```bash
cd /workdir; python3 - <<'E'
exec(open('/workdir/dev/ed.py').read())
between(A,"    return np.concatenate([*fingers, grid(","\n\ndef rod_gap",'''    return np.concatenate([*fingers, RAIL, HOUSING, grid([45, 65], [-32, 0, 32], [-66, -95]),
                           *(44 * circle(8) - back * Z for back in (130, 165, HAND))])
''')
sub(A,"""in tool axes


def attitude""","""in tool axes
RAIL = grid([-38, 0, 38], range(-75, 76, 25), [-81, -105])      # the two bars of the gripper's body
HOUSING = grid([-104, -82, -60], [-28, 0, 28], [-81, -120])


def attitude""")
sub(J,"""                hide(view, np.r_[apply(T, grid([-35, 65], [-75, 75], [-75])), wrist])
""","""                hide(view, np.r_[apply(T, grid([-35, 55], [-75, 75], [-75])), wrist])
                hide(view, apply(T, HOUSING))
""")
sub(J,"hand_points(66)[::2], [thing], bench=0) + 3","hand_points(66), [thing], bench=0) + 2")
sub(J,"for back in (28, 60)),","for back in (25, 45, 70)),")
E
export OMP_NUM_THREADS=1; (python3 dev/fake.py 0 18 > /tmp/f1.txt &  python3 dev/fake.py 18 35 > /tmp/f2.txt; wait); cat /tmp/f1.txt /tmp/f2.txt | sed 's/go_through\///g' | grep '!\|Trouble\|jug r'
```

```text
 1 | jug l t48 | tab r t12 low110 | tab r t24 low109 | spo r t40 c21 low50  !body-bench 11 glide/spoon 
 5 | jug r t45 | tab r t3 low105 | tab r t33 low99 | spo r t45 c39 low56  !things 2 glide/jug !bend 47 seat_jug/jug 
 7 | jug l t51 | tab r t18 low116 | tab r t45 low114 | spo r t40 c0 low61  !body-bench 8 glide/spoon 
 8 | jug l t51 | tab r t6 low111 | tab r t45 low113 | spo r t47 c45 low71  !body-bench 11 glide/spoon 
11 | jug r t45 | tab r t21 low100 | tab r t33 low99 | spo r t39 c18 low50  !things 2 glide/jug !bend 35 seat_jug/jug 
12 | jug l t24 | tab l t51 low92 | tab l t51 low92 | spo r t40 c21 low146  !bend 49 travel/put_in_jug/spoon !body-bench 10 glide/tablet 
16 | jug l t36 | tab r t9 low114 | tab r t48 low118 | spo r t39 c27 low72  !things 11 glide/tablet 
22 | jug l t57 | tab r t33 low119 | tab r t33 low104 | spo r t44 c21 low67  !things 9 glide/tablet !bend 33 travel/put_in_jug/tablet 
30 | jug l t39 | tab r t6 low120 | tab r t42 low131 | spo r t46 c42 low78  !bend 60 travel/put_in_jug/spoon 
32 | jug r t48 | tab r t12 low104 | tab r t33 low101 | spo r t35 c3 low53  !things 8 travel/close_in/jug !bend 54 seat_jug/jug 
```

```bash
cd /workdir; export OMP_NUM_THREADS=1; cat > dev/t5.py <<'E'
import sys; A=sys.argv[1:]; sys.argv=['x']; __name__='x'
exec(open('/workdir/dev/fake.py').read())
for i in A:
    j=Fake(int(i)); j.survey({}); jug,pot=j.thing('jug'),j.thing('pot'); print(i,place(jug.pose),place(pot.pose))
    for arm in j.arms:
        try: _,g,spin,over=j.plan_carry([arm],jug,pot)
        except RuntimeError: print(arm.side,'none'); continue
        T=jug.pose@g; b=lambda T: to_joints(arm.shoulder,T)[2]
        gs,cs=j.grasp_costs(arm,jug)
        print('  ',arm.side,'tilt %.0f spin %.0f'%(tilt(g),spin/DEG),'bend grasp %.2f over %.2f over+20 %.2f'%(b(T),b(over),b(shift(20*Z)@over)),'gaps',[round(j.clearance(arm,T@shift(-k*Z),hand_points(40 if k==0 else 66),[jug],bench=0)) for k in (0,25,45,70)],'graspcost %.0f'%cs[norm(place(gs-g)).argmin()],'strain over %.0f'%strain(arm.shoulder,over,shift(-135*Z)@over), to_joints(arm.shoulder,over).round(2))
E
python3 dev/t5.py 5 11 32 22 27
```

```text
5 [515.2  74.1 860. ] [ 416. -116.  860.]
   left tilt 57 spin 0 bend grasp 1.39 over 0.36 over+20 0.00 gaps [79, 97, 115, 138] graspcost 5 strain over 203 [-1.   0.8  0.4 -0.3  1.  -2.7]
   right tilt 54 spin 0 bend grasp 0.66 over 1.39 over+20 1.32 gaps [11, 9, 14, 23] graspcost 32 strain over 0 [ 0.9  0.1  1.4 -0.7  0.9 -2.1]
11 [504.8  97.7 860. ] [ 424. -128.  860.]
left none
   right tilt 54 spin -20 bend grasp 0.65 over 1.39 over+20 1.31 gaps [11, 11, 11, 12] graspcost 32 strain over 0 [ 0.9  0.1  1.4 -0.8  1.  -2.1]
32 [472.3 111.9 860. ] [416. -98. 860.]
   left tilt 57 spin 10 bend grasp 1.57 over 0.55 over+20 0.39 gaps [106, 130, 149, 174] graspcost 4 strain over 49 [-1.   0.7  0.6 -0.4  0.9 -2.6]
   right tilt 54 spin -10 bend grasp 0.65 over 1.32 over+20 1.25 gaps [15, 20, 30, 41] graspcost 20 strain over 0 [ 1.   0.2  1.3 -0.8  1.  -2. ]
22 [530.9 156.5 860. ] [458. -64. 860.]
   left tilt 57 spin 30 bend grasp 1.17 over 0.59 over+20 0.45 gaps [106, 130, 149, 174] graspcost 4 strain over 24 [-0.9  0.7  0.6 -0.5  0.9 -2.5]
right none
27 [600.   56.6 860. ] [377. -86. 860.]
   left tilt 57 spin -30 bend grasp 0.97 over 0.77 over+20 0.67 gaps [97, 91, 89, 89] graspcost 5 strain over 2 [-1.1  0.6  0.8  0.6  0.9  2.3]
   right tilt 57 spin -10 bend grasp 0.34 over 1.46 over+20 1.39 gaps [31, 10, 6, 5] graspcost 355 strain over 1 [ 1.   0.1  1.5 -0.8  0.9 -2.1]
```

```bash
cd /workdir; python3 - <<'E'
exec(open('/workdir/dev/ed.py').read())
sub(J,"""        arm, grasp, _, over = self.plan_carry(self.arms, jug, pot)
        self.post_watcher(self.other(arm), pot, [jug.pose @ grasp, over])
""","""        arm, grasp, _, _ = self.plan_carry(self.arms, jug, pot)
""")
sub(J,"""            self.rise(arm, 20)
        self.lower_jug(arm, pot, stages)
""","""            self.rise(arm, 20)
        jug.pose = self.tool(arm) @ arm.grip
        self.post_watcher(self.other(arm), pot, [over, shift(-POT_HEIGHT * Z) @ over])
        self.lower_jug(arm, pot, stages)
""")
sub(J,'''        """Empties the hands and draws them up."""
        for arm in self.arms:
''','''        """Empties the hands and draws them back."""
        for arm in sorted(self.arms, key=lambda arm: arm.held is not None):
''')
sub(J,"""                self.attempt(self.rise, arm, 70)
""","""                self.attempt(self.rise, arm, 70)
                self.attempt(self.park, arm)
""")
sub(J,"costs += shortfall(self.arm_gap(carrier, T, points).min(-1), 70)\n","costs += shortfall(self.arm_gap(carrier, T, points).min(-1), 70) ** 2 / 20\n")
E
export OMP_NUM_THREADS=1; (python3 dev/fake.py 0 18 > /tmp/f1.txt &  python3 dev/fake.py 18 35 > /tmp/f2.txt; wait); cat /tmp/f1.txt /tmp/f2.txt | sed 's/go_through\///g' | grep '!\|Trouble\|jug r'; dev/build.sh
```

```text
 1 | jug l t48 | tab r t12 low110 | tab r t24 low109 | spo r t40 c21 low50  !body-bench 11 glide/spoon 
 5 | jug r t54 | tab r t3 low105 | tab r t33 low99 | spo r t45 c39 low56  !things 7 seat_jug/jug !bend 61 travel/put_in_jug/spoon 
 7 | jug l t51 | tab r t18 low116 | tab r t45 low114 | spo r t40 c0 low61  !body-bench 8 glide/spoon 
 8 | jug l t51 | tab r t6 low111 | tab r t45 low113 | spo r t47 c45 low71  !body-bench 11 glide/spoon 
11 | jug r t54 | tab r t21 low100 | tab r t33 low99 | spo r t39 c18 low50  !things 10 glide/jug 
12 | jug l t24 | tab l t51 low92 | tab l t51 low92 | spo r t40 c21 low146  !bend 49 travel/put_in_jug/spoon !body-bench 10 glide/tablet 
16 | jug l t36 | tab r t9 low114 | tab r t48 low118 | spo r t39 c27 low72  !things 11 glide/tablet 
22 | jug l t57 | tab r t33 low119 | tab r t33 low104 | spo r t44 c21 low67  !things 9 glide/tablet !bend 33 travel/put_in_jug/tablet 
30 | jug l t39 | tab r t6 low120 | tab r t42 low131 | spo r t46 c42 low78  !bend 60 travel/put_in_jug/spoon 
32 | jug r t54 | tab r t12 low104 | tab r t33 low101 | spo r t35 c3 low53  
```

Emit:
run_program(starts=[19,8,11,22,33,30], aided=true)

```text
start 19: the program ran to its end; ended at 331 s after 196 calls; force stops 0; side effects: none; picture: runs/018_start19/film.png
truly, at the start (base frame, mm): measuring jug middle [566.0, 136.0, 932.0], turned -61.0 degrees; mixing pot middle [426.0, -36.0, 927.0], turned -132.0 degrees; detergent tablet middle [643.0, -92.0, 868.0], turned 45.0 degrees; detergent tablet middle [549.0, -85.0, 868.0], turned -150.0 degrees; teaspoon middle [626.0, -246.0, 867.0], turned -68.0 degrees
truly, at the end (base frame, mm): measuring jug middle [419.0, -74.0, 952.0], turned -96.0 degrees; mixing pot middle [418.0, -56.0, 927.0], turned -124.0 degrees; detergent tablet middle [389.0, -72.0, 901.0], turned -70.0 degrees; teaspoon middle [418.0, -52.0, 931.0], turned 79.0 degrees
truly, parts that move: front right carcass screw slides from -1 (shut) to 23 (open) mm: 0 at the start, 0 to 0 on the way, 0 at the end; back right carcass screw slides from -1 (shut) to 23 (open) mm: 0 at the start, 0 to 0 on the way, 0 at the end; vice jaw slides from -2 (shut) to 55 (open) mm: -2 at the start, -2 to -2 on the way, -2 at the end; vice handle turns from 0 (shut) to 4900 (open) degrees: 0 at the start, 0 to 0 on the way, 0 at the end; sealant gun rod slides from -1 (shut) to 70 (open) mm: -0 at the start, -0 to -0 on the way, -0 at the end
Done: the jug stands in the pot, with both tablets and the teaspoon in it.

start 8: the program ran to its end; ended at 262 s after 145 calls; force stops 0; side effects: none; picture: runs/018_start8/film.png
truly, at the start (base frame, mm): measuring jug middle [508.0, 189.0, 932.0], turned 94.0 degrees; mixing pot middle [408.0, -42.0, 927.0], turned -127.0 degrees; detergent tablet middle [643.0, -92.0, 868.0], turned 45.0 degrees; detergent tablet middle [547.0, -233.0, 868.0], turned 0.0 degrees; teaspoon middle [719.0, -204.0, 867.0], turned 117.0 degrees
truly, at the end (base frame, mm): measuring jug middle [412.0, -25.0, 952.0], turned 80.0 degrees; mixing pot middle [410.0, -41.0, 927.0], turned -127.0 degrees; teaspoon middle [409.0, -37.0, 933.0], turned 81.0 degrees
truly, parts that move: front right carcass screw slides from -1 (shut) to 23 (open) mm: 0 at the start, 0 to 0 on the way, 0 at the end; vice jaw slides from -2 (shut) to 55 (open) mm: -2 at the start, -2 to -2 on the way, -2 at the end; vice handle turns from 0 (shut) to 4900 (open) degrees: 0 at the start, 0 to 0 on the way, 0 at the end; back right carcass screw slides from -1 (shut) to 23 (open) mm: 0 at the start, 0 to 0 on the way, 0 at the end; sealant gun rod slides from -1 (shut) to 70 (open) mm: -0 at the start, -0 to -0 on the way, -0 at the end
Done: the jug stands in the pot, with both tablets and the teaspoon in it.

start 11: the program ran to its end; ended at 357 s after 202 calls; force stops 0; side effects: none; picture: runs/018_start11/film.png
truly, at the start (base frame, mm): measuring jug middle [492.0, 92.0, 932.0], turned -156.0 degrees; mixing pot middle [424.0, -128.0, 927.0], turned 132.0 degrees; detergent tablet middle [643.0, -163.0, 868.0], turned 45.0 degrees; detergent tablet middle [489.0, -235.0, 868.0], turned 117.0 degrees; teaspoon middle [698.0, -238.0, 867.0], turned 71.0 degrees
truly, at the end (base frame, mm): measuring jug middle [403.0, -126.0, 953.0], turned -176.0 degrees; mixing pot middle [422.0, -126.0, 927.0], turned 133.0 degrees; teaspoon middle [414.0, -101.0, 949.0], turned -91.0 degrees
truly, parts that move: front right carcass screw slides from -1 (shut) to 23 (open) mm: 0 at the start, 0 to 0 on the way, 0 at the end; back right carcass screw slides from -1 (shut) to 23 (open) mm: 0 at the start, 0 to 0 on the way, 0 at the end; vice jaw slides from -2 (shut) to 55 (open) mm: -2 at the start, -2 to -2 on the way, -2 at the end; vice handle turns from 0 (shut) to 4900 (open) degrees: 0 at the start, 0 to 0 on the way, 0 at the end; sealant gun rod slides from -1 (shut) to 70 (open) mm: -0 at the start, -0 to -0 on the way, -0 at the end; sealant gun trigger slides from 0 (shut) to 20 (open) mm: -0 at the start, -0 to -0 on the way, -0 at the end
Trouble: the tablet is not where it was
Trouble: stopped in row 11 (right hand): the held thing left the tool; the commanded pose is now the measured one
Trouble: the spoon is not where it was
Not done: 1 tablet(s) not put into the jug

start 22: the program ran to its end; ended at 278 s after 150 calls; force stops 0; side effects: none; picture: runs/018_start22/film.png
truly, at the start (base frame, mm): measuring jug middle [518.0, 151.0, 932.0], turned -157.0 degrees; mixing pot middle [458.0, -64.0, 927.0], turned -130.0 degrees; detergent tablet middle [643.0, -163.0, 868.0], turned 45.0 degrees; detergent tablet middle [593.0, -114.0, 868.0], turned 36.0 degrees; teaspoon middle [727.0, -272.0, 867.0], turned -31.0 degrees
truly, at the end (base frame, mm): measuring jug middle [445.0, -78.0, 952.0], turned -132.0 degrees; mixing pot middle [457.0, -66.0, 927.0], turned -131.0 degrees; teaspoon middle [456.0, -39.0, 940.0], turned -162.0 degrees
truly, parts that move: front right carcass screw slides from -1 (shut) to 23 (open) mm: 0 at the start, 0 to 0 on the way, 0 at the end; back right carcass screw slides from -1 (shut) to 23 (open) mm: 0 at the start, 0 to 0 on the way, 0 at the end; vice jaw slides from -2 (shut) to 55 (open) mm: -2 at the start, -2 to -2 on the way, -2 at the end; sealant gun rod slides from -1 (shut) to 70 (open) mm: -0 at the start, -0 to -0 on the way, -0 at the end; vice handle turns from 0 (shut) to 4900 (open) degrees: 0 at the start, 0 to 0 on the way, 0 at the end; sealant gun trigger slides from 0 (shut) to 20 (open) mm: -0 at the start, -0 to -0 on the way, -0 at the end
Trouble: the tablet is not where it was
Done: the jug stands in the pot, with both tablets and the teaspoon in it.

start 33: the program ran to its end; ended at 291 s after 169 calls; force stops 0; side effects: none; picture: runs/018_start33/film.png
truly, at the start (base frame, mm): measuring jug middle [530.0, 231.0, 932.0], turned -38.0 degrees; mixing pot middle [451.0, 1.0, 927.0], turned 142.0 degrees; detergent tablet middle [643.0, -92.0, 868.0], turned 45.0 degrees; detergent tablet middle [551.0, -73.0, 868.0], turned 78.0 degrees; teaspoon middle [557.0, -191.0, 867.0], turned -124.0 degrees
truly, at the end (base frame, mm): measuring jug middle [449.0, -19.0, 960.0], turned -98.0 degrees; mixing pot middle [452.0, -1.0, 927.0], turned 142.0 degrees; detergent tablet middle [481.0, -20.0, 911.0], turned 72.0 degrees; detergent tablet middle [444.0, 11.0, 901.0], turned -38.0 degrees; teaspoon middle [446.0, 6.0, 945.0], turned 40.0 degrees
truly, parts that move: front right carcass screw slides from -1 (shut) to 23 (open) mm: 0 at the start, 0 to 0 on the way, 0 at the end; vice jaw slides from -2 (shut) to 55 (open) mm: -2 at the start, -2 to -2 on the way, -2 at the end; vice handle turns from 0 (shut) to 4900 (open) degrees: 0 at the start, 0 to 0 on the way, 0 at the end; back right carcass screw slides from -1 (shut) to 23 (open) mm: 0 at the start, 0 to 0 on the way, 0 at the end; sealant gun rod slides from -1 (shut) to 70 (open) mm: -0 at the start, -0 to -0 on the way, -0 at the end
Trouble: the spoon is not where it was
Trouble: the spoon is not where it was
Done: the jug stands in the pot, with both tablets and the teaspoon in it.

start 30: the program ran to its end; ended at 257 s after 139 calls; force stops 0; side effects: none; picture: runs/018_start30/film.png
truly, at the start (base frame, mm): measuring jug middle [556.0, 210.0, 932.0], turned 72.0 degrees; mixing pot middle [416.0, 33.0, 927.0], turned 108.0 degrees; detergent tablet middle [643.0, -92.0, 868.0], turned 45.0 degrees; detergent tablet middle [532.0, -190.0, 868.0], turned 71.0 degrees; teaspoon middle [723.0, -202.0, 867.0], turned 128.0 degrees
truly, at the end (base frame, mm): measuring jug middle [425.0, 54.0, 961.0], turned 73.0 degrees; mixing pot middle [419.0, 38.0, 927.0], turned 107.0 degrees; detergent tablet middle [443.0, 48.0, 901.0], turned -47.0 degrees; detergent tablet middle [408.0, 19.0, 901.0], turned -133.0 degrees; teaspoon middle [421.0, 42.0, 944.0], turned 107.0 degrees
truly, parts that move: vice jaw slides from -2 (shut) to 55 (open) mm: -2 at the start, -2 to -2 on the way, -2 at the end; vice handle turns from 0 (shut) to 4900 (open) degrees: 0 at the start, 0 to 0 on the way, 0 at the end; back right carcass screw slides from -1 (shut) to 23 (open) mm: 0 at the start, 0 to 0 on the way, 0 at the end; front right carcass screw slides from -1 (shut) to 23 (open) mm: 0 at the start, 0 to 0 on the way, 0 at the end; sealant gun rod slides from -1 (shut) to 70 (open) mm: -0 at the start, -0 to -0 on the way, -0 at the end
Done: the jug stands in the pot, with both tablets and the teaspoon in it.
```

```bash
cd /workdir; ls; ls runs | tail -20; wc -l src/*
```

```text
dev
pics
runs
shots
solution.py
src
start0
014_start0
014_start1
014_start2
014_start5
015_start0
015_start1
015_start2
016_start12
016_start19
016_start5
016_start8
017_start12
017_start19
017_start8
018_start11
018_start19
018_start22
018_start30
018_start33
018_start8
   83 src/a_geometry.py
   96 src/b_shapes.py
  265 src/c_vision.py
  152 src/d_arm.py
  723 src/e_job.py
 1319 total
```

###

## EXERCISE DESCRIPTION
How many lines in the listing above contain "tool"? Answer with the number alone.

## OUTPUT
4